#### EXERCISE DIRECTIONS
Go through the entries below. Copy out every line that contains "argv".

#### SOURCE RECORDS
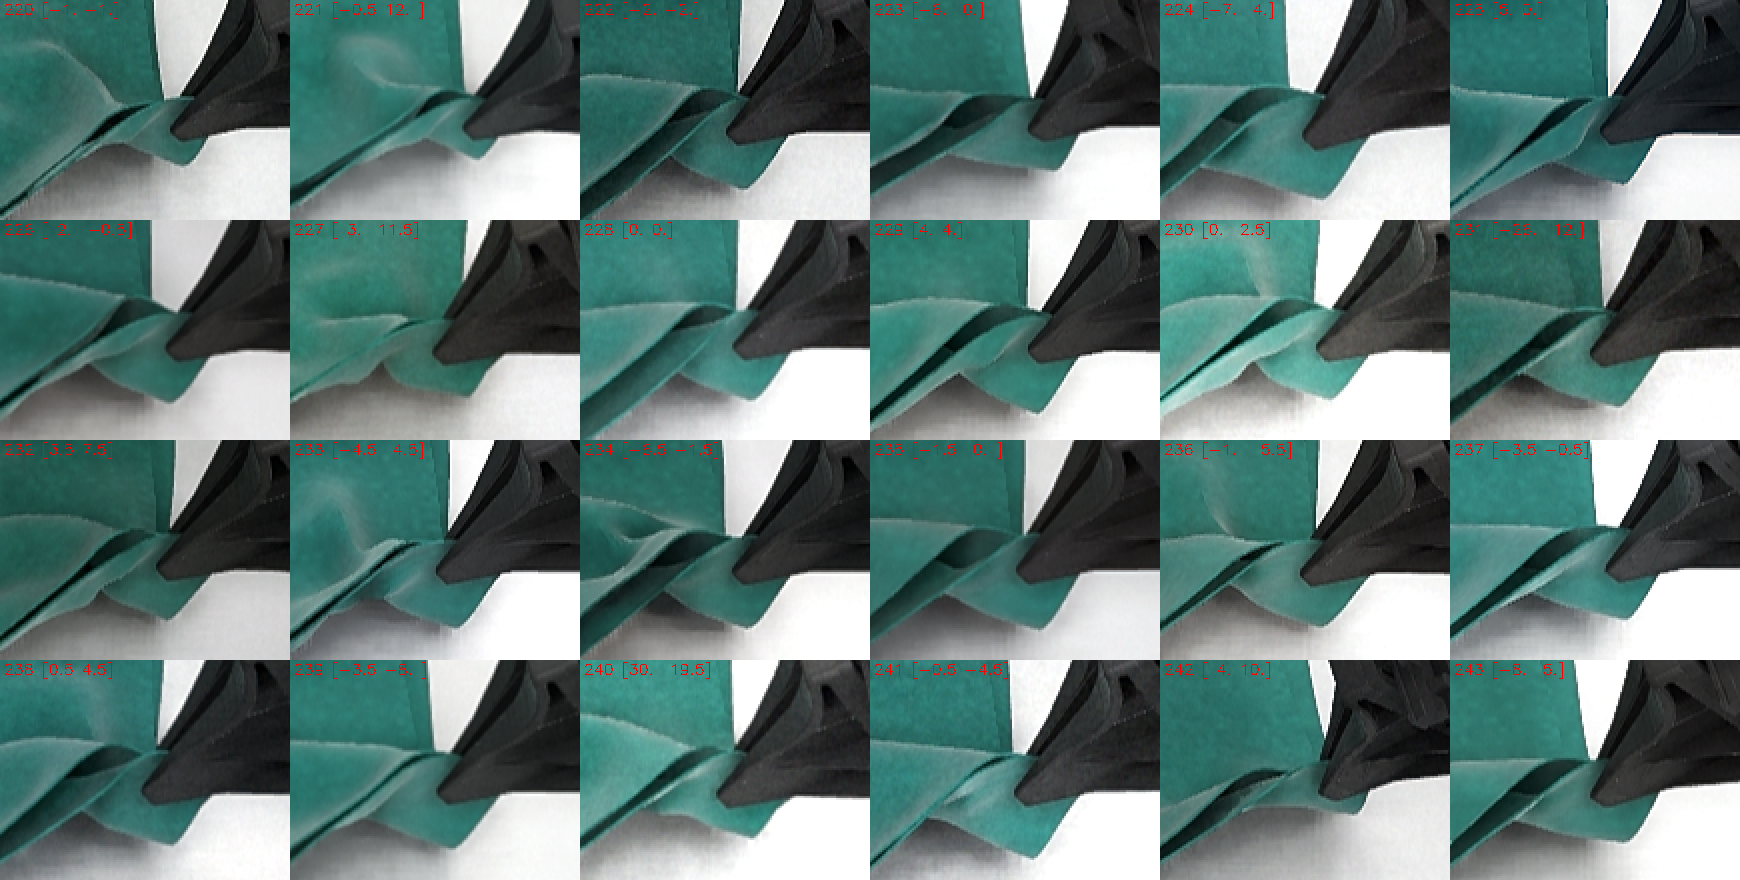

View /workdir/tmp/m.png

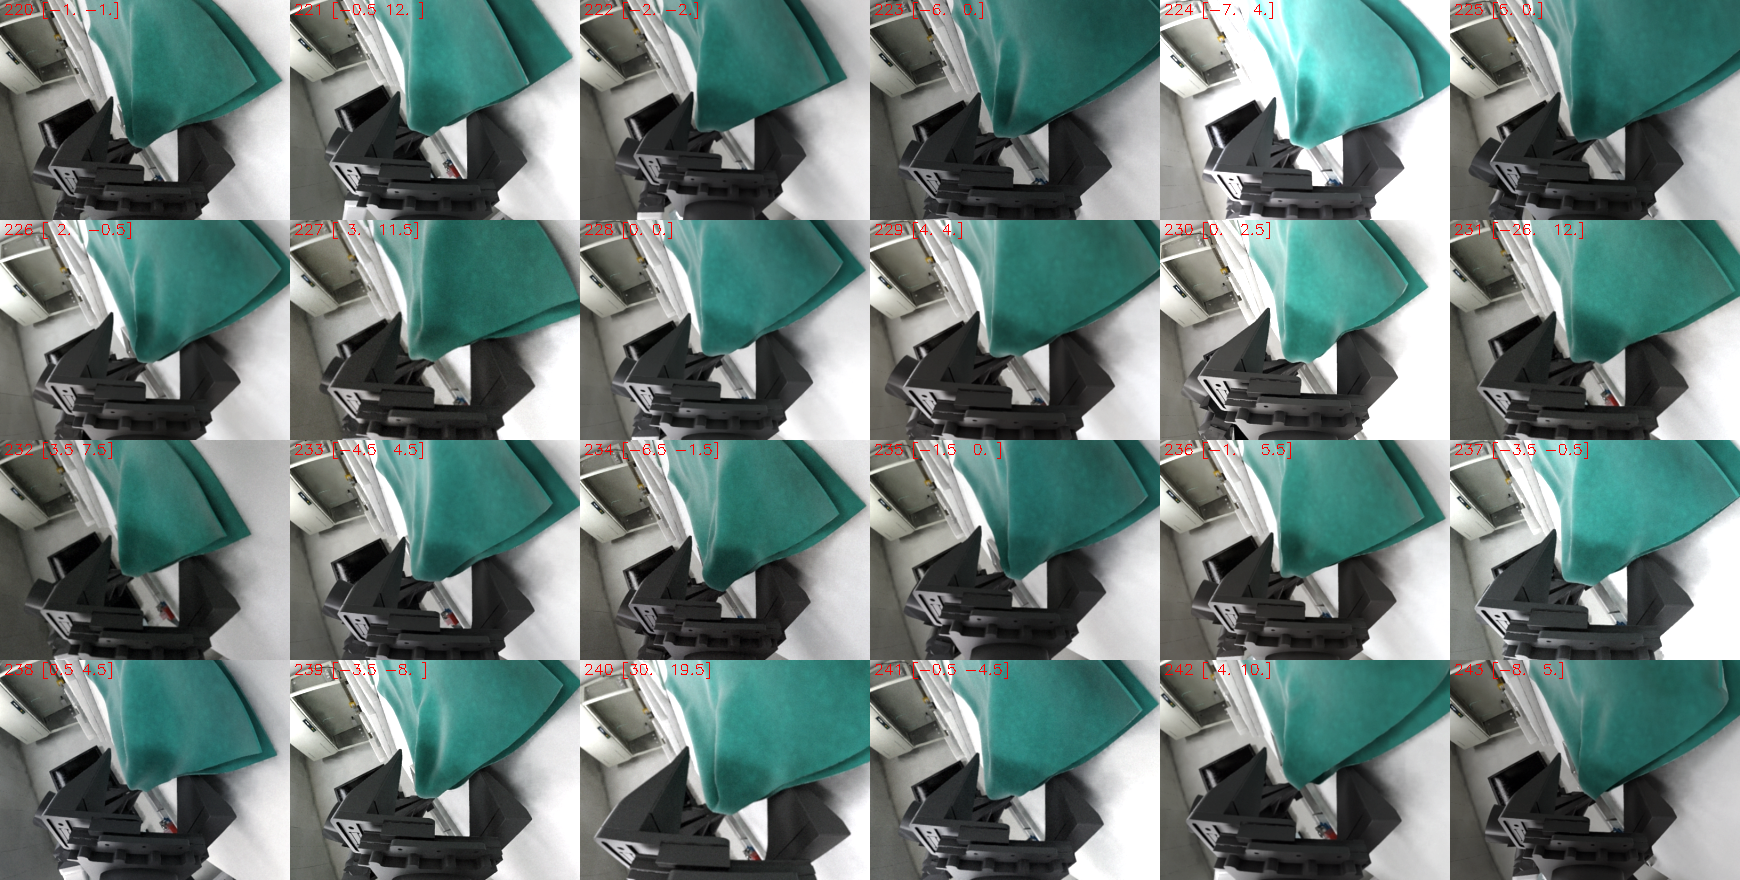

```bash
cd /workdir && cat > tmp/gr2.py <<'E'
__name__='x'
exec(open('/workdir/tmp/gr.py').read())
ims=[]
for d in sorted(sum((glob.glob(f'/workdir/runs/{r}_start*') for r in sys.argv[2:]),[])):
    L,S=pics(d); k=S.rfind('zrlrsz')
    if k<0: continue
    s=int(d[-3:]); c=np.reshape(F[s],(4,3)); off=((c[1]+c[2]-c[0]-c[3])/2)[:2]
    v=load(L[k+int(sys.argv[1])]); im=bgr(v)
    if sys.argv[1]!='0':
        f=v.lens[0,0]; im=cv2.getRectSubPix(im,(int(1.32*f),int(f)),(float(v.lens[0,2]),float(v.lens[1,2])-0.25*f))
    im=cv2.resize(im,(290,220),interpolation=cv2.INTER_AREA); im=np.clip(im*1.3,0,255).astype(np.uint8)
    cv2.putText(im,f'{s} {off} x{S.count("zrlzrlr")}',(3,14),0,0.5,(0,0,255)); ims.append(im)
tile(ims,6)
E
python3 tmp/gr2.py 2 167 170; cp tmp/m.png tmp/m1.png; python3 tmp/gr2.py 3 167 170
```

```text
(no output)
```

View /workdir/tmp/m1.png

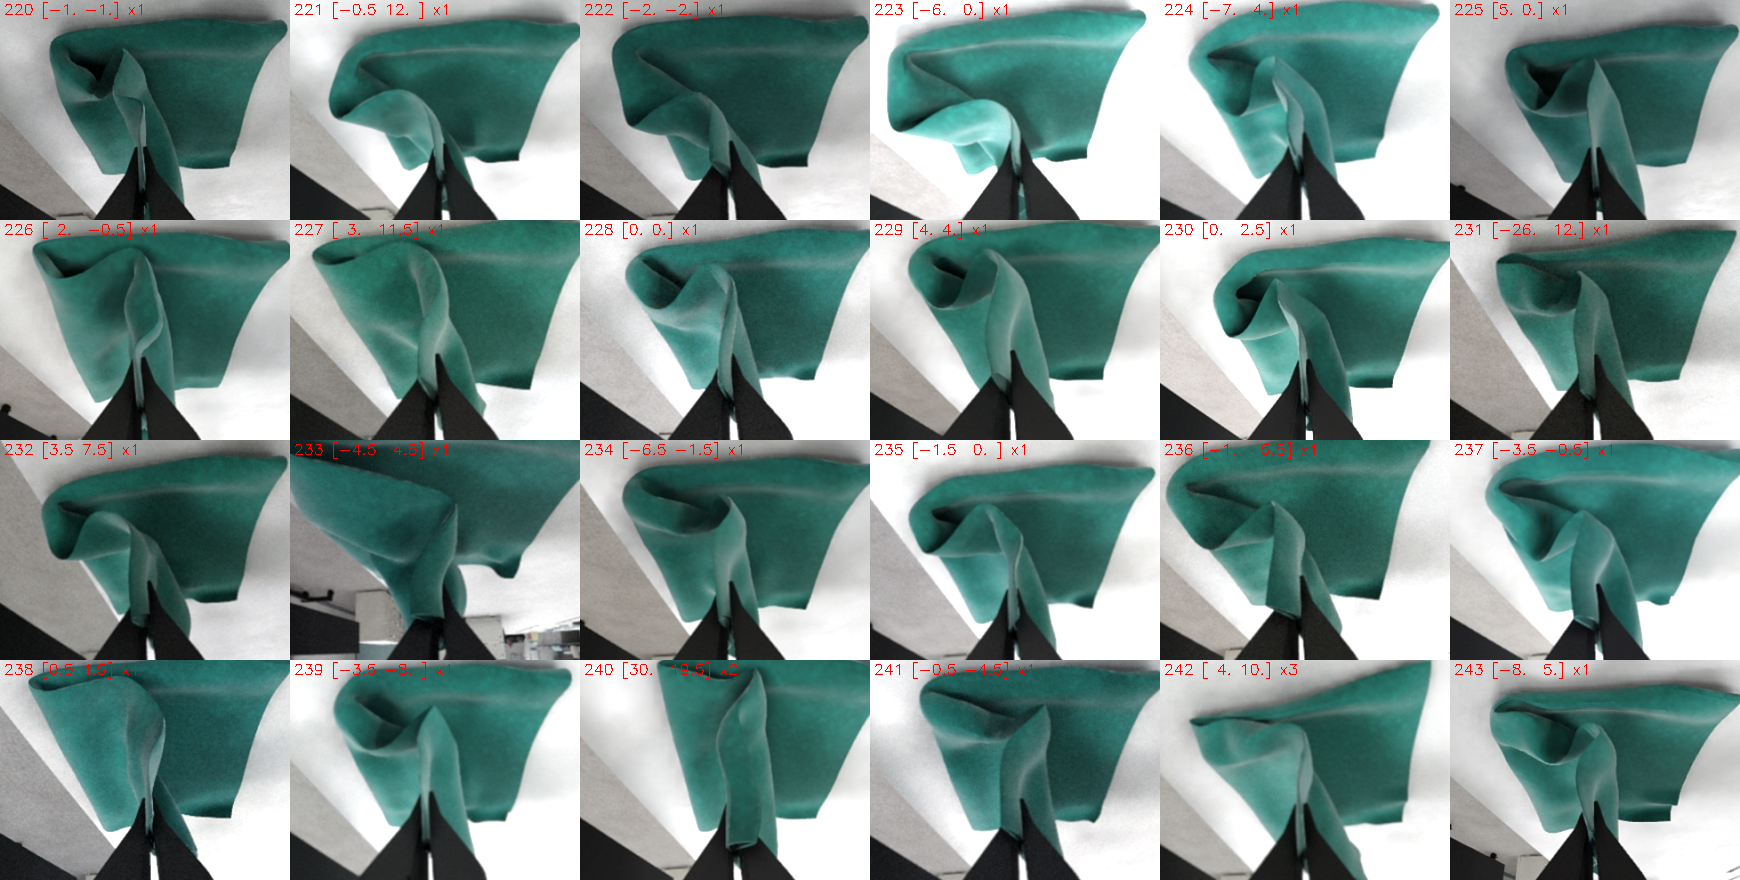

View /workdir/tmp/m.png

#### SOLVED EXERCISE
for d in sorted(sum((glob.glob(f'/workdir/runs/{r}_start*') for r in sys.argv[2:]),[])):
    v=load(L[k+int(sys.argv[1])]); im=bgr(v)
    if sys.argv[1]!='0':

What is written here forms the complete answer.